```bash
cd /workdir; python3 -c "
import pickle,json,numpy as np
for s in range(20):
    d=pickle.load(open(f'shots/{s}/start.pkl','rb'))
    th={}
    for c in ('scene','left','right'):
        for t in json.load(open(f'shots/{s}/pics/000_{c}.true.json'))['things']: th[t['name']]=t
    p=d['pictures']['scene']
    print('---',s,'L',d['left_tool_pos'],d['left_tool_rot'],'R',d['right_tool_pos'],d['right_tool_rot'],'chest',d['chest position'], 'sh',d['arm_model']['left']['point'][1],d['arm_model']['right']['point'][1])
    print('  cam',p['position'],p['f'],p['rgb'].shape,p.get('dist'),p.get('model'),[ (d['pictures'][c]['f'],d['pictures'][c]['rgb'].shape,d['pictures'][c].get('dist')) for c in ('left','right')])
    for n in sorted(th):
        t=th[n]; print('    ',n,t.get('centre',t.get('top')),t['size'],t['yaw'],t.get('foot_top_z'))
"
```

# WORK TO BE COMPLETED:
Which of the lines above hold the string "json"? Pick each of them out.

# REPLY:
import pickle,json,numpy as np
        for t in json.load(open(f'shots/{s}/pics/000_{c}.true.json'))['things']: th[t['name']]=t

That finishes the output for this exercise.